I wanted to tell her that it was okay to be different. That different made Charlie who he was. But she would never get it. To her, anything weird was scary or stupid. Something to roll her eyes at. If Charlie was the next Einstein, she would have told him to not be weird, to comb his hair, and to stop thinking about physics, while his father forced him to go to Vo-Tech and learn about HVAC.

“Will you tell him I called?”

“Sure. But let’s not ruin his fun, okay?”

She hung up. I wanted to kill her. I wanted to kill him, too.

“Everything okay?” Dad asked.

“Yeah,” I said. Right when I said it, I heard Charlie’s bike buzzing up the road. When he arrived, he seemed distracted and upset by something. I figured it was just Charlie being intense.

I didn’t know how to feel, wrapped around Charlie, driving up Overlook Road. While I bounced around on the back of his bike, I felt stupid for not asking him where we were going first—for allowing him to lead me, like I was some blind idiot disciple mesmerized by his coolness, like everyone else.
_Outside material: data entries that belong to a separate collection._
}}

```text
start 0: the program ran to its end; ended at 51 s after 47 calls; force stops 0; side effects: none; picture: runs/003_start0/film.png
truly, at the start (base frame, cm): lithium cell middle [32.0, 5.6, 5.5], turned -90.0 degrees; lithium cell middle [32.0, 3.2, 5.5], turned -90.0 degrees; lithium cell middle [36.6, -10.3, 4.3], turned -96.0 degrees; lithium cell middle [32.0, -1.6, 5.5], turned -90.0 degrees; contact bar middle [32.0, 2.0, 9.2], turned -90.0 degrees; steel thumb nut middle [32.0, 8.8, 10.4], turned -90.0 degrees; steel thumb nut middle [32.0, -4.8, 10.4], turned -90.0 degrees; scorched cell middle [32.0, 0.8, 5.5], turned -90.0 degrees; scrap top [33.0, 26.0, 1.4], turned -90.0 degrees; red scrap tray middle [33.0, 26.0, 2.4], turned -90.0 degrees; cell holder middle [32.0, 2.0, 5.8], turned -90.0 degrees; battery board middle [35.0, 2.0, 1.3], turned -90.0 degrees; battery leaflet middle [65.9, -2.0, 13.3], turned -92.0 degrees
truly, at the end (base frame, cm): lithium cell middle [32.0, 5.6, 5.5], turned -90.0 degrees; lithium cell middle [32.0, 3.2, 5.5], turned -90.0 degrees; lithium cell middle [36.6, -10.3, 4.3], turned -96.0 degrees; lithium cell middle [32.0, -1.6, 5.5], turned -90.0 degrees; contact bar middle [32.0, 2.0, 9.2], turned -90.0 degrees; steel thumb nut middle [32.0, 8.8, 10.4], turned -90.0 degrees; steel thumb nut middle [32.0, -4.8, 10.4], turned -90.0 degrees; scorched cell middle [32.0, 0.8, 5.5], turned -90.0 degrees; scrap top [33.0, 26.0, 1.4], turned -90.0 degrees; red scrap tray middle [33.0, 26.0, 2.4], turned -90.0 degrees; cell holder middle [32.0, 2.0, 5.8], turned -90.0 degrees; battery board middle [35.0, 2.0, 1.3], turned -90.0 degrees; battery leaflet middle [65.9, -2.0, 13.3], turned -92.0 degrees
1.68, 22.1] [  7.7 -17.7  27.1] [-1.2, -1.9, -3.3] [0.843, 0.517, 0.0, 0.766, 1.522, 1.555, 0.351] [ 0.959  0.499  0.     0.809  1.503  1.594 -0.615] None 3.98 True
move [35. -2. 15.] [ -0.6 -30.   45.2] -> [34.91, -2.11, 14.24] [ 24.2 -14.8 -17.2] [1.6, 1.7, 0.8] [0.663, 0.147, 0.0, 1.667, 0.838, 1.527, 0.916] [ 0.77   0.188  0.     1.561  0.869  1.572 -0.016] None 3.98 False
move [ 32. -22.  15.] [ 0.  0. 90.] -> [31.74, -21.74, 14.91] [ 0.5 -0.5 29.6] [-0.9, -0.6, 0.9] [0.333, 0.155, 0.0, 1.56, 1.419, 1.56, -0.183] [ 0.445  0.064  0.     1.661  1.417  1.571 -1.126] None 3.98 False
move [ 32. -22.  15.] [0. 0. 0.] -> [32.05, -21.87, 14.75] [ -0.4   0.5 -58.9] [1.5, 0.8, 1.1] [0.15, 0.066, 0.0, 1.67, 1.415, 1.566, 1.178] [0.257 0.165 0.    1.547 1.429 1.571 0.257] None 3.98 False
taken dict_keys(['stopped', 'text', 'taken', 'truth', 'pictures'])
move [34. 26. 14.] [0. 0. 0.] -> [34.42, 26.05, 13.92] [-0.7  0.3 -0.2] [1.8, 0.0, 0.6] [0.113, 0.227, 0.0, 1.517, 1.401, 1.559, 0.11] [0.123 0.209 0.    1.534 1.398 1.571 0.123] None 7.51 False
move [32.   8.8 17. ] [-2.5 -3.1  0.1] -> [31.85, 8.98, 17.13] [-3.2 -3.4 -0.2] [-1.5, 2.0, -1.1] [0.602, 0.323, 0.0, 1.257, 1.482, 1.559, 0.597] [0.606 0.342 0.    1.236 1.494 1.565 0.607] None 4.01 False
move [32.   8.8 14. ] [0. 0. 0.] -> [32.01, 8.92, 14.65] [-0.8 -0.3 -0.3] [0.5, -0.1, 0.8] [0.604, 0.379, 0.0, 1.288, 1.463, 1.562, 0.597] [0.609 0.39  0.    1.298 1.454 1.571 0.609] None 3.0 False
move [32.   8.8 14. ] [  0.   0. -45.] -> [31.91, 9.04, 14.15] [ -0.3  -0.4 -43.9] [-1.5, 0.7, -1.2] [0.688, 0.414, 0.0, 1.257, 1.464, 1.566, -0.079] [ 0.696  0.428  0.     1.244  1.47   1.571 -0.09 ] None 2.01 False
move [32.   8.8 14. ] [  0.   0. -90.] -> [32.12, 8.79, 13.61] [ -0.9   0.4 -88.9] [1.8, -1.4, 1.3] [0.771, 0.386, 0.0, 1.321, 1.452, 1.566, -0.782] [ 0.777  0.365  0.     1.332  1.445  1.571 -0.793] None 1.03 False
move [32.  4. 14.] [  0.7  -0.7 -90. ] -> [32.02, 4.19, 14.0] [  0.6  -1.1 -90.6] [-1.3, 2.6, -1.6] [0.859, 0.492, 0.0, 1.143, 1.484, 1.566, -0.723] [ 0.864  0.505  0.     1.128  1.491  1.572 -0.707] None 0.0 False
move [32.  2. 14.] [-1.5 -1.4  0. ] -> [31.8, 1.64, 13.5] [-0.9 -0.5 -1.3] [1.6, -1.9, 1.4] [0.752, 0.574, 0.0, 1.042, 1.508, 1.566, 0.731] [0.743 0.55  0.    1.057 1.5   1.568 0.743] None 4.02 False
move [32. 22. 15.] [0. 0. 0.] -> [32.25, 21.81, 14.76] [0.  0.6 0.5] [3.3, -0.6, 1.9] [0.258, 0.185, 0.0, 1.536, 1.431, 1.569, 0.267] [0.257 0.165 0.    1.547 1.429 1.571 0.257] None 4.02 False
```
When I talked inside the helmet, it echoed.

“Where are we going?” I asked quietly. And the echo asked, “Where are we going?”

He took the left toward the pagoda and carefully maneuvered around the S curves until we came to the straight part in the road, about a hundred yards from the parking area. He took his hand from the handlebars and patted my right knee. Because he was slowing down, I took this to mean that our first stop was the pagoda, which I thought was pretty romantic.